SARS seizes illicit cigarettes worth R6 million


The South African Revenue Service (SARS) has seized illicit cigarettes from a number of Cape Town traders valued at R6 million.

The SARS Customs National Rapid Response Team, together with the South African Police Service (SAPS), seized the consignment on Thursday.

In a statement, the revenue collector said the raid saw 443 master cases, each containing 50 cartons of various brands of cigarettes, seized in the intelligence-driven operation.

SARS said the operation was part of its heightened focus on illicit trade in cigarettes and tobacco products to protect the local industry and broader economy.

The revenue service said the involvement of other enforcement agencies reflects government’s approach in which various departments co-operate for a more effective use of resources, greater impact and visibility.

SARS Commissioner Edward Kieswetter said the import of illicit cigarettes and other goods such as clothing and textiles, counterfeit medicines or remedies, as well as second hand motor vehicles, amongst others, destroys local industry and contributes to the shedding of jobs.

“These activities also rob the country of much needed revenue that enables government to deliver basic services to the poor and vulnerable, such as old age pensions, and offer relief to struggling businesses and their employees following the recent riots,” he said in a statement.

Kieswetter said there were also health risks for consumers, as illegally imported cigarettes do not comply with South African health regulations and pose a serious health risk to smokers.

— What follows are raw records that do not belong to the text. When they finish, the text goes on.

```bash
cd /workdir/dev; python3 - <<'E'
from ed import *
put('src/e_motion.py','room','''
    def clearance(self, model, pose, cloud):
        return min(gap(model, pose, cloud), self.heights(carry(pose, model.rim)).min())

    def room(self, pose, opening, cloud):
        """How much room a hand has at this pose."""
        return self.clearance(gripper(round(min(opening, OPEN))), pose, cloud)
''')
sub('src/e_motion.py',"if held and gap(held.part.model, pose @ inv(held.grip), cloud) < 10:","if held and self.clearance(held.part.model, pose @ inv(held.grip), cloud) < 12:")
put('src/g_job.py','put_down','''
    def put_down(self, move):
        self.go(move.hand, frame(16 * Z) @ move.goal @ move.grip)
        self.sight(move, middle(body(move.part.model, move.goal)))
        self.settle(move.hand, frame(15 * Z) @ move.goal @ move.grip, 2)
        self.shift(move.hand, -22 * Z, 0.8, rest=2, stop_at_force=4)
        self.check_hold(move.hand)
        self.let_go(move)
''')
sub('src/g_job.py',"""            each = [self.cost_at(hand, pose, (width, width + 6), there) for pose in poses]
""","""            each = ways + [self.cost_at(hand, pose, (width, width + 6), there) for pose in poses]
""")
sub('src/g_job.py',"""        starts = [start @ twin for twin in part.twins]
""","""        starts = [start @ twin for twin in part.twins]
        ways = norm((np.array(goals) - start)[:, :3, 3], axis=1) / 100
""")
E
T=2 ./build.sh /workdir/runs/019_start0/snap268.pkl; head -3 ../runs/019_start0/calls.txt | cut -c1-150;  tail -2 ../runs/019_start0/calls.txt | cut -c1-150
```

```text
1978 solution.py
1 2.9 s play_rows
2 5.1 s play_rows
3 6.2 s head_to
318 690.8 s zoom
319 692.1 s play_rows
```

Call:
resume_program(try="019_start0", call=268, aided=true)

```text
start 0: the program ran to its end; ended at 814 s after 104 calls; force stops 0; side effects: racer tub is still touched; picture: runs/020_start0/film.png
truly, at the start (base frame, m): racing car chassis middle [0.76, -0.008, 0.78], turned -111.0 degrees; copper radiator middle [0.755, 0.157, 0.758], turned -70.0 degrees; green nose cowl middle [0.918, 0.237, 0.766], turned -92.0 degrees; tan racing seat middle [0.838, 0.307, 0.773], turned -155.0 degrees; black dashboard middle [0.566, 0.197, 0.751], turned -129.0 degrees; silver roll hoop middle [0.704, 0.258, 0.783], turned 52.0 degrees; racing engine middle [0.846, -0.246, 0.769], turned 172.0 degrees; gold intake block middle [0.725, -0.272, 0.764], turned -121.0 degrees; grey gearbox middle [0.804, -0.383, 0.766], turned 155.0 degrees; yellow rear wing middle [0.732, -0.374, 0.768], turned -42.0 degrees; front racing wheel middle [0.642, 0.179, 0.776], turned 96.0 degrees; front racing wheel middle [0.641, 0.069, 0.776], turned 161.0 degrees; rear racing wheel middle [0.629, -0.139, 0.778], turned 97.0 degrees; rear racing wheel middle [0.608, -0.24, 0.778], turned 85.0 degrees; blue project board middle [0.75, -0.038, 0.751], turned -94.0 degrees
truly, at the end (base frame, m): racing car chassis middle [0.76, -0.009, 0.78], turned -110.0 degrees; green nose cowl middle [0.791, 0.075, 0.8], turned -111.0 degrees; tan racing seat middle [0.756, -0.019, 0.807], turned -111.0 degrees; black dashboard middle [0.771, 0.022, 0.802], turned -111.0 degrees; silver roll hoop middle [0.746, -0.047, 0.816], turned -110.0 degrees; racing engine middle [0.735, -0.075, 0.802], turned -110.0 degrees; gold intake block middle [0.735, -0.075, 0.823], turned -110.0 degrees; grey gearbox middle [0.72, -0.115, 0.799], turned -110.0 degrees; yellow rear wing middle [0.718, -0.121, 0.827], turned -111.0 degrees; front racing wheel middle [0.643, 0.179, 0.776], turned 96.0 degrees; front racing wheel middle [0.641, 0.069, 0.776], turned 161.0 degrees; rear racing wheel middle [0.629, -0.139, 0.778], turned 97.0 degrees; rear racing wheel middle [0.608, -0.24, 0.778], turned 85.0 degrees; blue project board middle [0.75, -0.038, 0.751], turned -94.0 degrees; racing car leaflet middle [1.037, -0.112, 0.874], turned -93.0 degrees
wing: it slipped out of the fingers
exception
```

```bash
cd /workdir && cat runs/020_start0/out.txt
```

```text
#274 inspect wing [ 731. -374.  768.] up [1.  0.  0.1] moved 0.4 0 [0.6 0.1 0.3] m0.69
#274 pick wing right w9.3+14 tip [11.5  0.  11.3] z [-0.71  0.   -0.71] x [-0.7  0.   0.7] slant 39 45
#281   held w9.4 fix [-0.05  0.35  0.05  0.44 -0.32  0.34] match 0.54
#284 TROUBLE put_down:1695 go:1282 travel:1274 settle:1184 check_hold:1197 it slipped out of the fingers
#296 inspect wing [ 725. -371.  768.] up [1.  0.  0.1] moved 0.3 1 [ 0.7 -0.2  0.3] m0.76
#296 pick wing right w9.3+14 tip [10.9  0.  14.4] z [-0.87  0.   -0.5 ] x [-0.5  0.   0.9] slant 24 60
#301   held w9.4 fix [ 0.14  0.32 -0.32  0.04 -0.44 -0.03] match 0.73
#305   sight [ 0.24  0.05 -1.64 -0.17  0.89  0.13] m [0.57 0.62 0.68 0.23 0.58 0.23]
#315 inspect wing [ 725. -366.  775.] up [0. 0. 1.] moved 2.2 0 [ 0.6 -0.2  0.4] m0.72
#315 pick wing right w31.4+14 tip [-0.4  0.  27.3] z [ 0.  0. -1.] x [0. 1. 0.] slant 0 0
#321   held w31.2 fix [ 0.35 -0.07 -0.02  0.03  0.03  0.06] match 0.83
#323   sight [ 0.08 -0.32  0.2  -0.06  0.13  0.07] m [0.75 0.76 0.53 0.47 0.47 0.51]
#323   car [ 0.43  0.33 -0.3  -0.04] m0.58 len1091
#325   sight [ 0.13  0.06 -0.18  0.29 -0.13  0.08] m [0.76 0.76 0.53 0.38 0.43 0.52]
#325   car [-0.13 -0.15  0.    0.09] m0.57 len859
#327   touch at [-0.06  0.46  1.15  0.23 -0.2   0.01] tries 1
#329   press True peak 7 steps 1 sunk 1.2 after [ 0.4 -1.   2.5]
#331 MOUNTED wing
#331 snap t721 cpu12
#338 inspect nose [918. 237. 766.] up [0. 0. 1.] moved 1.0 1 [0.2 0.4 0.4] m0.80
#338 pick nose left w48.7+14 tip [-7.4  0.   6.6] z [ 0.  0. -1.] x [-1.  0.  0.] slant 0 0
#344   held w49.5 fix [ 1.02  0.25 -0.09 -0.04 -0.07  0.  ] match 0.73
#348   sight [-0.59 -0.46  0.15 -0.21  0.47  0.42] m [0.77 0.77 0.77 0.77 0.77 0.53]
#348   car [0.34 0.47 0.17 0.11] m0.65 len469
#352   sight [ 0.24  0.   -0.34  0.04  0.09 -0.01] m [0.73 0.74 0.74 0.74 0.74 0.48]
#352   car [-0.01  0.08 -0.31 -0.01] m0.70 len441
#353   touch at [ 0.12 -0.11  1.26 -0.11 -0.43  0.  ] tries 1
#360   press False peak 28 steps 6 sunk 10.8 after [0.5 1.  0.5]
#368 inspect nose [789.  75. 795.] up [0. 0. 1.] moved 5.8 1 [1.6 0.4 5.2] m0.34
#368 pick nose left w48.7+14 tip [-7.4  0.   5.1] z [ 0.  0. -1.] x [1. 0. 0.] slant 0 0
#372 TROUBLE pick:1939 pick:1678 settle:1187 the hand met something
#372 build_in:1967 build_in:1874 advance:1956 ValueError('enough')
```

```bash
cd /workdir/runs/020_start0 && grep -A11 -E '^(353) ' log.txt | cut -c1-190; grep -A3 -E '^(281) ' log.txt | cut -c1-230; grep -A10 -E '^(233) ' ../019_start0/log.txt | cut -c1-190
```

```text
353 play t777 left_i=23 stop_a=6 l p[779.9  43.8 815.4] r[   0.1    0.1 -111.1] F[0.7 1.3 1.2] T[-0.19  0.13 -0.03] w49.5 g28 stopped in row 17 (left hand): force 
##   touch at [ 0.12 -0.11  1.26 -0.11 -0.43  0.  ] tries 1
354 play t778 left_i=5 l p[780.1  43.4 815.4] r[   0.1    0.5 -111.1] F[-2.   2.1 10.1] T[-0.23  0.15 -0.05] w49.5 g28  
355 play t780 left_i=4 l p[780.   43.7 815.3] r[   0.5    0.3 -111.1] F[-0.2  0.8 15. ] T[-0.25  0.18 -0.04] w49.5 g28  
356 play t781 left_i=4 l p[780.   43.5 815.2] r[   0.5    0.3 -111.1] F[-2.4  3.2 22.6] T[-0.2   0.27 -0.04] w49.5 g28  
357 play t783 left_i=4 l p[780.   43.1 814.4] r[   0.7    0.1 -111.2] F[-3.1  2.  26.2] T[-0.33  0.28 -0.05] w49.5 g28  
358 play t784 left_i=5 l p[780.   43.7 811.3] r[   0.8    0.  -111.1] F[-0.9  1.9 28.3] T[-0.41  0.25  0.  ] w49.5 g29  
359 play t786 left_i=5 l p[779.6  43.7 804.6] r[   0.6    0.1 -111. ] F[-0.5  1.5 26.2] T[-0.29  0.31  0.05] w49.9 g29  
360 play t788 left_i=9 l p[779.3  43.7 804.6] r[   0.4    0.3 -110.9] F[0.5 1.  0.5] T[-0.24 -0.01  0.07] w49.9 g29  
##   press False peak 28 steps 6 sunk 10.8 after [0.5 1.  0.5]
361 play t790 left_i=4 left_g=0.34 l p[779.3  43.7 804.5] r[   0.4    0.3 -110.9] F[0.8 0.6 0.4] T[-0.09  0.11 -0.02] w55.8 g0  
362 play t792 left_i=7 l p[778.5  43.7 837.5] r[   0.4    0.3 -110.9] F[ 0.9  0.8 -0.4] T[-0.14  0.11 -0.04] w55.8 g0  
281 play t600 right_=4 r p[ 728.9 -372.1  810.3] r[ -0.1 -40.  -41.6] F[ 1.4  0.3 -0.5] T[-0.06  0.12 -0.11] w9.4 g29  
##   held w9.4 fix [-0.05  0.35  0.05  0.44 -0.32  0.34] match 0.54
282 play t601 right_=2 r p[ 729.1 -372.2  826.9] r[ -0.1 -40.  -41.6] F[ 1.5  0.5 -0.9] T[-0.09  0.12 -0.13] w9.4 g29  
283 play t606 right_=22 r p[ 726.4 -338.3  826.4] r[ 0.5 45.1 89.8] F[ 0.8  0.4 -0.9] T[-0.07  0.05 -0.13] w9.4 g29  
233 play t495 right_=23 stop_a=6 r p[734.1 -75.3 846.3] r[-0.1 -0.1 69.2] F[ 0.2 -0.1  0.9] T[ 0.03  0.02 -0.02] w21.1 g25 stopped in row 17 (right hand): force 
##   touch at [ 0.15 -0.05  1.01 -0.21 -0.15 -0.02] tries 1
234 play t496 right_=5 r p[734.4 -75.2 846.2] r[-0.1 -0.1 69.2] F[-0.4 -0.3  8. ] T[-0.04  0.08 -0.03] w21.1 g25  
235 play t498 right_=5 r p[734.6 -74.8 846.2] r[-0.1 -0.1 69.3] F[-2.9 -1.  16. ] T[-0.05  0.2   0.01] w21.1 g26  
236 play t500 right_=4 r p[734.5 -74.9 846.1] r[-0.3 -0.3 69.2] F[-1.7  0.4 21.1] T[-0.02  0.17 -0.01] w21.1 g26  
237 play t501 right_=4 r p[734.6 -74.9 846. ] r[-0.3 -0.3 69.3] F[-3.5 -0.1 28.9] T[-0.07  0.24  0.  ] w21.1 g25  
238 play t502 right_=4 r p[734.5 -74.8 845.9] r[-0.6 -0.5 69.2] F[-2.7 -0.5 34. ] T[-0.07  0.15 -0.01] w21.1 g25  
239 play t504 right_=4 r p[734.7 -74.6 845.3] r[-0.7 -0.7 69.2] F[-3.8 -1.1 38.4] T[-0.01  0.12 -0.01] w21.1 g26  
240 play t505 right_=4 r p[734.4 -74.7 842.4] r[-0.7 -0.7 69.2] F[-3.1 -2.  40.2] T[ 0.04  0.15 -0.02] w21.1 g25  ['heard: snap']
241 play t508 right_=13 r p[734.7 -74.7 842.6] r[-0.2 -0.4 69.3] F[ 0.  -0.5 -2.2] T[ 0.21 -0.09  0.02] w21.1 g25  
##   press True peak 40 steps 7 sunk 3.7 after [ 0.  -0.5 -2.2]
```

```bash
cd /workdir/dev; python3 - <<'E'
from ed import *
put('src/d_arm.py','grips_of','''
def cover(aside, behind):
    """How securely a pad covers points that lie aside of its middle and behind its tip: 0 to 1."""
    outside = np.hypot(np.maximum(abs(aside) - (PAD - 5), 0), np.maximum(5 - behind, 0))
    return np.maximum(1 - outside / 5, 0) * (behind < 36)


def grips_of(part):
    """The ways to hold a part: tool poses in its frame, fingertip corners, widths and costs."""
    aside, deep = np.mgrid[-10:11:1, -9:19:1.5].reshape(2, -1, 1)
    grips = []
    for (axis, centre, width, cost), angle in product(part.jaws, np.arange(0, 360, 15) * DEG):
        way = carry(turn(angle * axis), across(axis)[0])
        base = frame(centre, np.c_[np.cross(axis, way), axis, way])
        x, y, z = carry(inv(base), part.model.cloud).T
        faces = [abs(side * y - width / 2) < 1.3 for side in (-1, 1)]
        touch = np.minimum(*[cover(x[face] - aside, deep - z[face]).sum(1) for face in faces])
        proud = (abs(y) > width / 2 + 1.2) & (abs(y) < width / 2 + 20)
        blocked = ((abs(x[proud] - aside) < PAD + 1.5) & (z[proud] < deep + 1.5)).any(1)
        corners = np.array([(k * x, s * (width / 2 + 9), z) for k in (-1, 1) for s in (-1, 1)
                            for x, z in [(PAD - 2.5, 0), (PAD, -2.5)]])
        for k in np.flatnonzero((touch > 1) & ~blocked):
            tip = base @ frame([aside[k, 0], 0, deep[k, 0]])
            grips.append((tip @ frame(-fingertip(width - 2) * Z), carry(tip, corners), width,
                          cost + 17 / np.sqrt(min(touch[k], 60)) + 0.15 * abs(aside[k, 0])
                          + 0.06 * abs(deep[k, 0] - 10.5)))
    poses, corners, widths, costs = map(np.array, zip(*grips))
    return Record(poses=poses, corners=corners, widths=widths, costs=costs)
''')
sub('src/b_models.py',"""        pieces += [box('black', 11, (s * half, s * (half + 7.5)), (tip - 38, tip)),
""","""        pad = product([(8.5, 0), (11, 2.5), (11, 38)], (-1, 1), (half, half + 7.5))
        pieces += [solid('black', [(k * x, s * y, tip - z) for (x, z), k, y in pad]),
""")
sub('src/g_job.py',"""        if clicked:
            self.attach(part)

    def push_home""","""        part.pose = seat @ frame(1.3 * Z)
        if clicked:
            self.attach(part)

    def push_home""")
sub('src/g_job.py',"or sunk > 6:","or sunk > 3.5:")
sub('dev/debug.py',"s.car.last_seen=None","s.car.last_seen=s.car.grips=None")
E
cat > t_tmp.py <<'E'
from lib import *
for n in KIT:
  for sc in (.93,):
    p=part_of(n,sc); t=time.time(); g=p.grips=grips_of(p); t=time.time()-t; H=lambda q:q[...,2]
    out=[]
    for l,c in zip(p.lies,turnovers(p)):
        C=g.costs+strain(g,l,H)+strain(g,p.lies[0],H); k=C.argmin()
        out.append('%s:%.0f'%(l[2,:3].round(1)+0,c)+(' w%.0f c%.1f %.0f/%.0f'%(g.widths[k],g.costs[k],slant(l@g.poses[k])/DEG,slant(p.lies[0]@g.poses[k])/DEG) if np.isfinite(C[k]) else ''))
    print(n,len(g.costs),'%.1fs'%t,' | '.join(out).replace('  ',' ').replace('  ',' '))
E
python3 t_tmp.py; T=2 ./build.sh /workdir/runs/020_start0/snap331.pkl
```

“There is also a strong connection between these activities and international crime syndicates involved in human trafficking, gun-running, drug-smuggling and terrorism.

“SARS has a mandate to facilitate legitimate trade and will not tolerate illicit trade that harms our economy and our people, which is aligned with our strategic objective to make it hard and costly for those who do not comply with our tax and customs and excise legislation,” the Commissioner said.